Universitas Sumatera Utara
1.2 Rumusan Masalah
Dari uraian di atas, masalah yang akan dibicarakan dalam penelitian ini adalah 1. Bentuk verba apa sajakah yang terdapat dalam novel Sang Pemimpi karya Andrea Hirata? 2. Berapakah persentase frekuensi penggunaan tiap jenis verba dalam novel Sang Pemimpi karya Andrea Hirata ?
1.3 Batasan Masalah
Suatu penelitian harus mempunyai batasan masalah. Dengan pembatasan masalah yang ada, penelitian yang di kaji dapat terarah dan tidak terjadi kesimpangsiuran masalah yang hendak diteliti sehingga tujuan yang dimaksudkan peneliti dapat tercapai. Pada penelitian ini penulis membatasi penelitiannya mengenai verba dasar dan turunan. Untuk verba turunan penulis juga membatasi kajiannya hanya pada verba berafiks yang terdapat dalam novel Sang Pemimpi karya Andrea Hirata pada bagian cerita mozaik 1 sampai pada mozaik 4.
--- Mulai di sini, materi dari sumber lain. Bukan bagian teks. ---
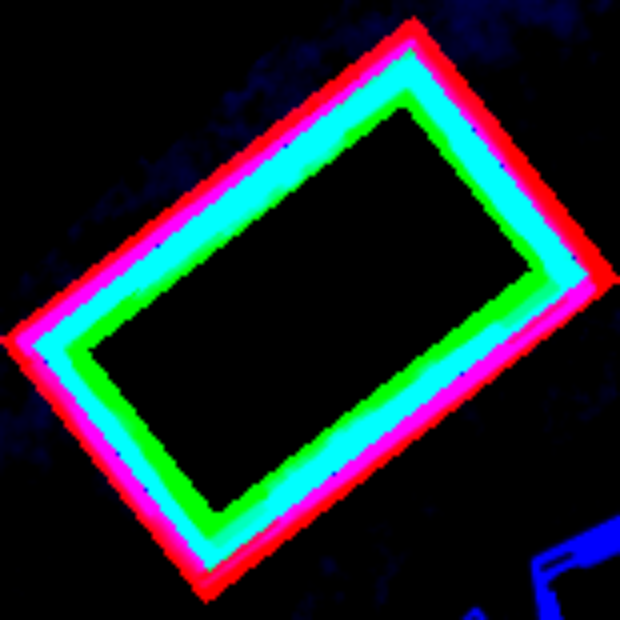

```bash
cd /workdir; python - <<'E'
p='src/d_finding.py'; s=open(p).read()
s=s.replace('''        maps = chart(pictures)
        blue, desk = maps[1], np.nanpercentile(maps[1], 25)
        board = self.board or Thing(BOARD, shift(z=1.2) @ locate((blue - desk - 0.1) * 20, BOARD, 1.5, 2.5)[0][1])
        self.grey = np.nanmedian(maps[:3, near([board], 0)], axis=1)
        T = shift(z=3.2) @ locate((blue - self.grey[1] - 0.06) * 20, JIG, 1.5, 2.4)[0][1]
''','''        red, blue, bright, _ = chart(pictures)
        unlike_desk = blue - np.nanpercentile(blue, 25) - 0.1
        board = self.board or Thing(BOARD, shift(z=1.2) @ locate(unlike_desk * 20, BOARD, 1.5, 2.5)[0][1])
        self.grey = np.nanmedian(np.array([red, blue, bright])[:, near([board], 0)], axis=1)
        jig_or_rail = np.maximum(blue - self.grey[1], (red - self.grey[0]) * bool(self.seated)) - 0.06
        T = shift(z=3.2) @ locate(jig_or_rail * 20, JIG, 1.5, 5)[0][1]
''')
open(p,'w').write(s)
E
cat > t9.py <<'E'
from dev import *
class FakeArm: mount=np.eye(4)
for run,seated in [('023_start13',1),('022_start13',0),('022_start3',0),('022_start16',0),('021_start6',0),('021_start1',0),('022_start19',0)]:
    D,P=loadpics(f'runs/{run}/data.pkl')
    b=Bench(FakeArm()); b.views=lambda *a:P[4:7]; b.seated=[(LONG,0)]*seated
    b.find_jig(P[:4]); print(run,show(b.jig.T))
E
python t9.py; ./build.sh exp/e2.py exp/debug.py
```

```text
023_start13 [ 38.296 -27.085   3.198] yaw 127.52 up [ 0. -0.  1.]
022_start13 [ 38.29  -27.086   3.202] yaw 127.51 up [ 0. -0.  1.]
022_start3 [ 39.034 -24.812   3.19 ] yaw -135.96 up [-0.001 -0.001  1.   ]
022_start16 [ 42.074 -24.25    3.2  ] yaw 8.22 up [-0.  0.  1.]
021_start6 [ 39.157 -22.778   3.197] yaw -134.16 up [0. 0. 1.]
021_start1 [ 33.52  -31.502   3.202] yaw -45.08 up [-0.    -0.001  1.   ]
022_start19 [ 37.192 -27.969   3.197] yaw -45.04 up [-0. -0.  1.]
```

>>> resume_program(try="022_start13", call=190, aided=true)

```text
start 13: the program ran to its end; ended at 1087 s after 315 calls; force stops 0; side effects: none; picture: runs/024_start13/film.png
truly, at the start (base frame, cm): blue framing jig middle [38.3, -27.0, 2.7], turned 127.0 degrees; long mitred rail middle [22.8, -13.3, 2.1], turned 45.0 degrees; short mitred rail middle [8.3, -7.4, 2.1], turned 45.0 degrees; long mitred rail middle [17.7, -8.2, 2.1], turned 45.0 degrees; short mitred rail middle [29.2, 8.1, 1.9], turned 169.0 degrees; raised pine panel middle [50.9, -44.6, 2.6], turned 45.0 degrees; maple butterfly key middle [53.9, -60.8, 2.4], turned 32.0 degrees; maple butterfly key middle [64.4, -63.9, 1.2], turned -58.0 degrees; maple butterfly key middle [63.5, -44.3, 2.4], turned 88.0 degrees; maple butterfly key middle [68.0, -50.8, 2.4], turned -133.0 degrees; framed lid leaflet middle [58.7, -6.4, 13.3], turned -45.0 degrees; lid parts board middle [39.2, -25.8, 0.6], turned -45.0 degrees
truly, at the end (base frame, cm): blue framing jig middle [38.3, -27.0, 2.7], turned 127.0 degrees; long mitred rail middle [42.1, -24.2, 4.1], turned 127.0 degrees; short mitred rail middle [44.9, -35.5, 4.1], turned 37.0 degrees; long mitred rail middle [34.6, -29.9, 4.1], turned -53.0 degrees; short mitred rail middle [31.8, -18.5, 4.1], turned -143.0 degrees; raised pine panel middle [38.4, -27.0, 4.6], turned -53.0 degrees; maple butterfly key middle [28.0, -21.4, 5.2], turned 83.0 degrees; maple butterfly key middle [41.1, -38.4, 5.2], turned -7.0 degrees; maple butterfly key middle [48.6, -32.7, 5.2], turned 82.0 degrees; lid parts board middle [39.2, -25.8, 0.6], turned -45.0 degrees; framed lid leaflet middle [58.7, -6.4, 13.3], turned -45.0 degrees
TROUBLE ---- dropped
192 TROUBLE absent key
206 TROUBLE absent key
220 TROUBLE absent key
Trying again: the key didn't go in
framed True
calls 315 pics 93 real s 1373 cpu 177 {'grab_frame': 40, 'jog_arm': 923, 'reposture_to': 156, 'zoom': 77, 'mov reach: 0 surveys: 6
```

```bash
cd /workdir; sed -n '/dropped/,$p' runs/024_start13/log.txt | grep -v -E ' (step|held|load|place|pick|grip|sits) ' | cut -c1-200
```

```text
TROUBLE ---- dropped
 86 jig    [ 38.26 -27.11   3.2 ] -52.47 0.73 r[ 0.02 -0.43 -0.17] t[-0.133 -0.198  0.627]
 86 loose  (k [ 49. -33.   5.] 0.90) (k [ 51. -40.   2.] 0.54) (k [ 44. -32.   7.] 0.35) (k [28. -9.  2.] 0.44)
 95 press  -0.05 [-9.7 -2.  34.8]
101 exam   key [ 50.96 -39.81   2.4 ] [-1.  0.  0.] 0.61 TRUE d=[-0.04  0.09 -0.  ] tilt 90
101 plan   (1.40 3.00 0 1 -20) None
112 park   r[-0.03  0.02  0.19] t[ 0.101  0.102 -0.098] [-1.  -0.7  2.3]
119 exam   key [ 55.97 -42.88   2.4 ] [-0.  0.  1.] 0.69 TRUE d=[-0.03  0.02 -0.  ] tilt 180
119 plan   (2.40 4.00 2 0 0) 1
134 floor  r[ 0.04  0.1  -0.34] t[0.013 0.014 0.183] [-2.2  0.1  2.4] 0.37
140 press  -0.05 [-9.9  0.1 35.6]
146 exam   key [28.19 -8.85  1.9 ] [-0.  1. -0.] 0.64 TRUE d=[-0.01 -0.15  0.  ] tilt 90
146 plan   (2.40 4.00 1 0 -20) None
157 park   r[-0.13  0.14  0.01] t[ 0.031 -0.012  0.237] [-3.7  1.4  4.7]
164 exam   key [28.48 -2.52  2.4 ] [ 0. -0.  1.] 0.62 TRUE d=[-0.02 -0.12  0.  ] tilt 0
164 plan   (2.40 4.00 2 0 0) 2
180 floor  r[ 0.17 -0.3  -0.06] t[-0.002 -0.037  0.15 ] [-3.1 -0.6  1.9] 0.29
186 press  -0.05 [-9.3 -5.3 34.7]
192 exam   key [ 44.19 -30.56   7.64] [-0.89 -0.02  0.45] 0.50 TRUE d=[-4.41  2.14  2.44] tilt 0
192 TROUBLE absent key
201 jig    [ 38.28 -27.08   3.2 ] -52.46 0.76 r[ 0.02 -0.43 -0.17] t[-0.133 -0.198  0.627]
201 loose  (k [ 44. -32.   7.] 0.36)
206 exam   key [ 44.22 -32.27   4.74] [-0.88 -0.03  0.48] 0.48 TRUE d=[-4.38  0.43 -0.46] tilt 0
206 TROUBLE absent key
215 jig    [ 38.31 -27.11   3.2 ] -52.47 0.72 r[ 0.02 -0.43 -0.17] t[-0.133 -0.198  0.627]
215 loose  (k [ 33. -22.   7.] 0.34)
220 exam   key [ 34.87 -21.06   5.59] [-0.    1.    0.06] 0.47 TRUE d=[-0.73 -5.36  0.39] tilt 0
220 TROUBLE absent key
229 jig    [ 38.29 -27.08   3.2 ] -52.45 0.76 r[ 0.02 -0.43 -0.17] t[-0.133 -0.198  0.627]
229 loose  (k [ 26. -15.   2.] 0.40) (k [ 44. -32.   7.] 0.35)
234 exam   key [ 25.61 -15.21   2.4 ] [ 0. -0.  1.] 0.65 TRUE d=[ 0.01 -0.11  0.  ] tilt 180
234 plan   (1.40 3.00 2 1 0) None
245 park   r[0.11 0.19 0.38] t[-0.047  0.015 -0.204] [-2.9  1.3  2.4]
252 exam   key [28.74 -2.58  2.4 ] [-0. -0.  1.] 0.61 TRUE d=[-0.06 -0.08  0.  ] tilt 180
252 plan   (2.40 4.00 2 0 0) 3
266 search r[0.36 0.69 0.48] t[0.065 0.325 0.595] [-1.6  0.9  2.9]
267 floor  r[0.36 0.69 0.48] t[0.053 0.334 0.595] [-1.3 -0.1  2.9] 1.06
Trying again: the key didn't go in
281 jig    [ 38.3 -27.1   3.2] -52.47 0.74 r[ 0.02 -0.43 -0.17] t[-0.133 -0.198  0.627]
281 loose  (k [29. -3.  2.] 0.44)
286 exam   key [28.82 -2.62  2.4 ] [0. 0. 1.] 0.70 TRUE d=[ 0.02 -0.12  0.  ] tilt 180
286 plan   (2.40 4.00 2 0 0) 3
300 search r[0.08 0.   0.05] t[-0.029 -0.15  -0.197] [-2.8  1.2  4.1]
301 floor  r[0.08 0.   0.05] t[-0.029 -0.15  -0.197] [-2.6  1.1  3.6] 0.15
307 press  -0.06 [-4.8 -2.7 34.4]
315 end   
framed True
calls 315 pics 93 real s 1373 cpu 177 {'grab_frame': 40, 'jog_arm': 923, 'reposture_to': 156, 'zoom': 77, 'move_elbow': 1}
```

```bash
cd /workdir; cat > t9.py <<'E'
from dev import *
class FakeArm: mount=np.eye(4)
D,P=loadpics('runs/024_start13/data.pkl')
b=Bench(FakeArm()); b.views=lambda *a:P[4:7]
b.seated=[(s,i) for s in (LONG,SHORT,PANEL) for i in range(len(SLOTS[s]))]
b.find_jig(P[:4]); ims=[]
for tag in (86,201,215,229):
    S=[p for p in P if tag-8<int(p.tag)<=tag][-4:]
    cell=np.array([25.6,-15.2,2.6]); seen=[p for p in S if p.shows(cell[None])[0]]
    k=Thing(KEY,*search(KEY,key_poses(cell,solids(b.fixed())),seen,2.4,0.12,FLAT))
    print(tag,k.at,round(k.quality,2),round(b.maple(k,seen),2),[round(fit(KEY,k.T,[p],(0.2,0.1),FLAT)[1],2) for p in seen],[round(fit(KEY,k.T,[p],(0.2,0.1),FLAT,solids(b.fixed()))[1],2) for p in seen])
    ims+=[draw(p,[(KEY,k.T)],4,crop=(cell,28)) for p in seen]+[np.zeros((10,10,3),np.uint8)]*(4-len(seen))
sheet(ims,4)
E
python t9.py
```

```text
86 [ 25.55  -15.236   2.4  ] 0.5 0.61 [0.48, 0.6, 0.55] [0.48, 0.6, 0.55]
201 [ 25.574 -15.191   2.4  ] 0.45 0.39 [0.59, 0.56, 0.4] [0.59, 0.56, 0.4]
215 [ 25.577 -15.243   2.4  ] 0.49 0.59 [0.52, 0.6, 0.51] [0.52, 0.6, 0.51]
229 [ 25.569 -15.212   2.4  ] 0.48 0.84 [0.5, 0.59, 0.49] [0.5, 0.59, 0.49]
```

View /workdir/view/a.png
1.4 Tujuan dan Manfaat Penelitian 1.4.1 Tujuan Penelitian Pada dasarnya sebuah penelitian mempunyai tujuan tertentu yang member arah pelaksanaan penelitian tersebut. Adapun tujuan dalam penelitian ini adalah :
1. Mendeskripsikan bentuk verba dalam novel Sang Pemimpi karya Andrea Hirata.
Universitas Sumatera Utara
2. Mendeskripsikan hasil persentase frekuensi penggunaan verba dalam novel Sang Pemimpi karya Andrea Hirata.
1.4.2 Manfaat Penelitian
Manfaat teoritis
Suatu penelitian mendalam tentu saja mempunyai manfaat. Adapun manfaat penelitian ini adalah:
1. Menambah pengetahuan pembaca terhadap studi tentang morfologi khususnya jenisjenis dan pembentukan verba. 2. Menambah wawasan kebahasaan pembaca tentang persentase frekuensi penggunaan verba dalam novel Sang Pemimpi karya Andrea Hirata. 3. Menambah referensi dalam penelitian lainnya yang sejenis. Manfaat praktis:
1. Sebagai bahan bandingan bagi penelitian yang relevan. 2. Menjadi sumber masukan bagi peneliti lain yang ingin membahas masalah yang sama.